Esports expert Andrew Noland discusses the disappointing performance of the dominant Eastern teams as Korea underperforms in the World Championships.
The world turned upside down this past weekend in the billion-dollar esports industry of “League of Legends.” Nearly all of the Eastern titans were felled at the hands of the West in the quarterfinals of the World Championships, and both Europe and North America, for the first time in seven years, live on as semifinalists in the world championship.
The miracle started when KT Rolster, the Korean #1 seed and pre-tournament favorite, found themselves knocked out by upstart Chinese team Invictus Gaming in five games. Veterans Smeb and Mata could only stare at one another as the “Defeat” banner flared across their screens and they walked off the stage, resigned to another year of high expectations followed by devastating underperformance.
But it turned out that, as dawn broke on Saturday morning, a greater upset was yet to come. G2 Esports, the European #3 seed, a team that was knocked out of the European Playoffs in the first round and only barely made it through the Play-In and Group Stages, wrested the seemingly inevitable “Golden Road” from the other pre-tournament favorite Royal Never Give Up.

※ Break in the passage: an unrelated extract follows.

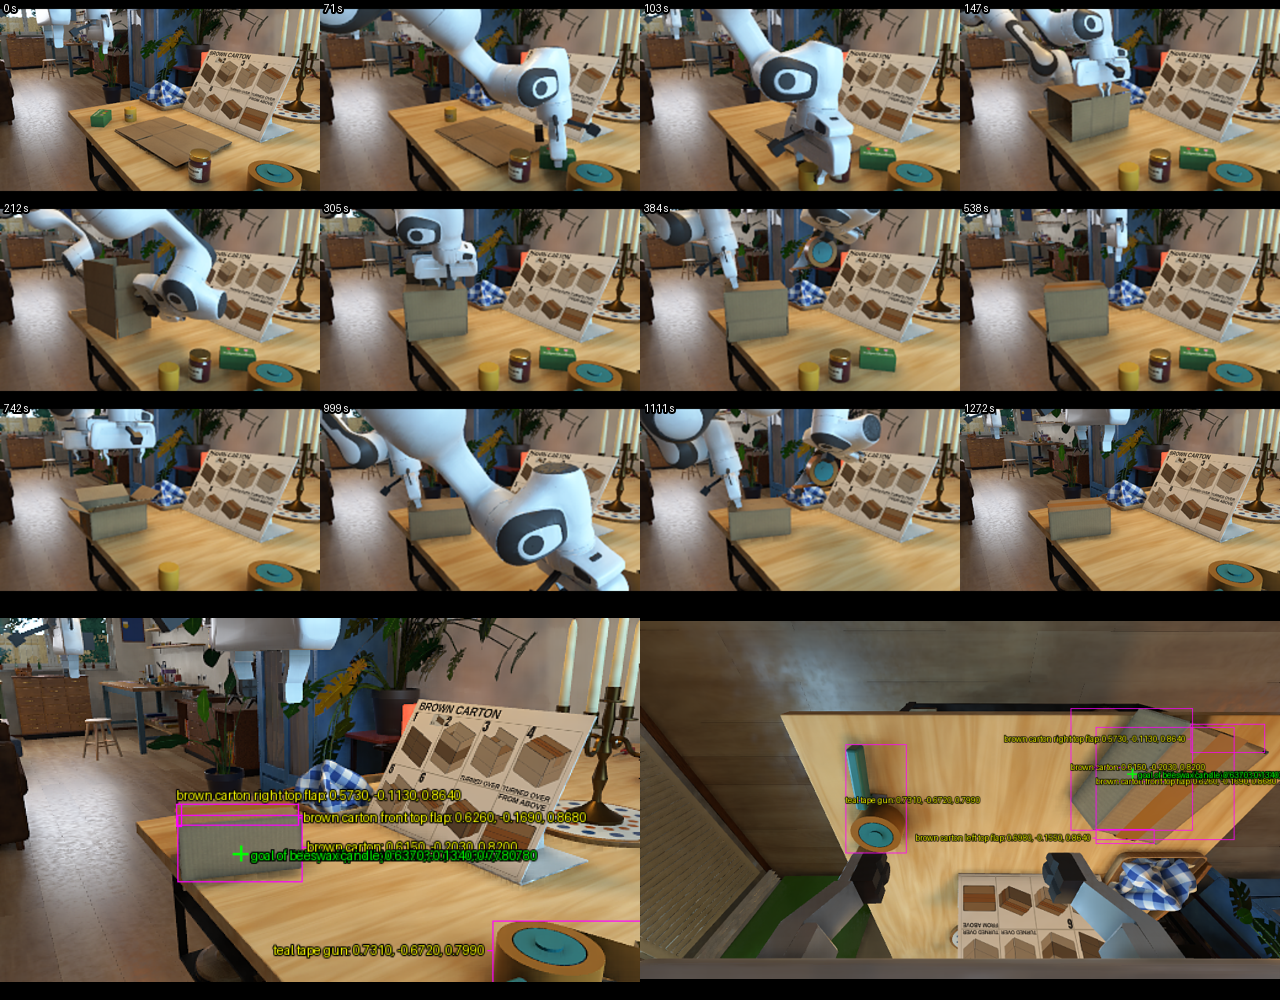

Off the back of midlander Perkz’s immaculate Aatrox and Leblanc performances in Games 4 and 5 respectively, G2 tore legendary ADC Uzi’s destiny from him and robbed us of a rematch of the Chinese Summer Finals.
The West suddenly possessed a glimmer of hope. If Europe’s theoretically worst team could take down the highly-regarded best team RNG, then North America’s third seed Cloud9 had a shot to beat Korea’s last team, the Afreeca Freecs. In dominating fashion, C9 did exactly that a with a clean 3-0 sweep behind mid laner Jensen’s outstanding Game 1 performance and top laner Licorice’s punch to steal the baron in Game 3. Korea suffered its worst finish in history.
The only way to complete the perfect Western quarterfinal was for Fnatic to uphold its #1 seed and take down Chinese #3 seed Edward Gaming and cement the first Western finalist since Season 1. After a devastating loss in Game 1, Fnatic bounced back to win the next three games and therefore the match despite superstar mid-laner Caps’ terrible performances. Rookie top laner Bwipo stepped up in Game 4 to take the West home and will face Cloud9 in the greatest Western clash of all time.
For “League of Legends” fans, the question on all our minds is what happened to the best region in the world? Korea simply collapsed in this World Championship. One can argue that it was from the weight of expectations in front of the home crowd, but, as Korean LoL expert PapaSmithy showed, more factors played into the region’s downfall. Korea fell behind the meta and the teams underestimated their Western opponents.
As the Western teams prioritized early aggression and reckless teamfighting, Korea’s standard vision-suffocation strategy failed them. Europe and North America’s best, for the first time, played their own styles and succeeded: G2 prioritized their solo lanes, C9 empowered their junglers’ aggression and Fnatic relied on their skirmishing to one-two punch EDG out of each play.
In short, the gap has officially closed. China’s Invictus Gaming stands as the sole hope for retaining the East’s dominance. What does this mean for the average North American player? It might mean everything. NA teams will begin to invest in rookie talent and solo queue trolls cannot claim that we will lose to our Korean overlords anyway. Last, it gives hope to every Western team to play to their strengths and play their game. To flame Team SoloMid and Team Liquid one last time, playing like a worse Korean team has failed every time. If Western teams build upon the formula of developing their own meta, this tournament’s miracles might turn into the norm.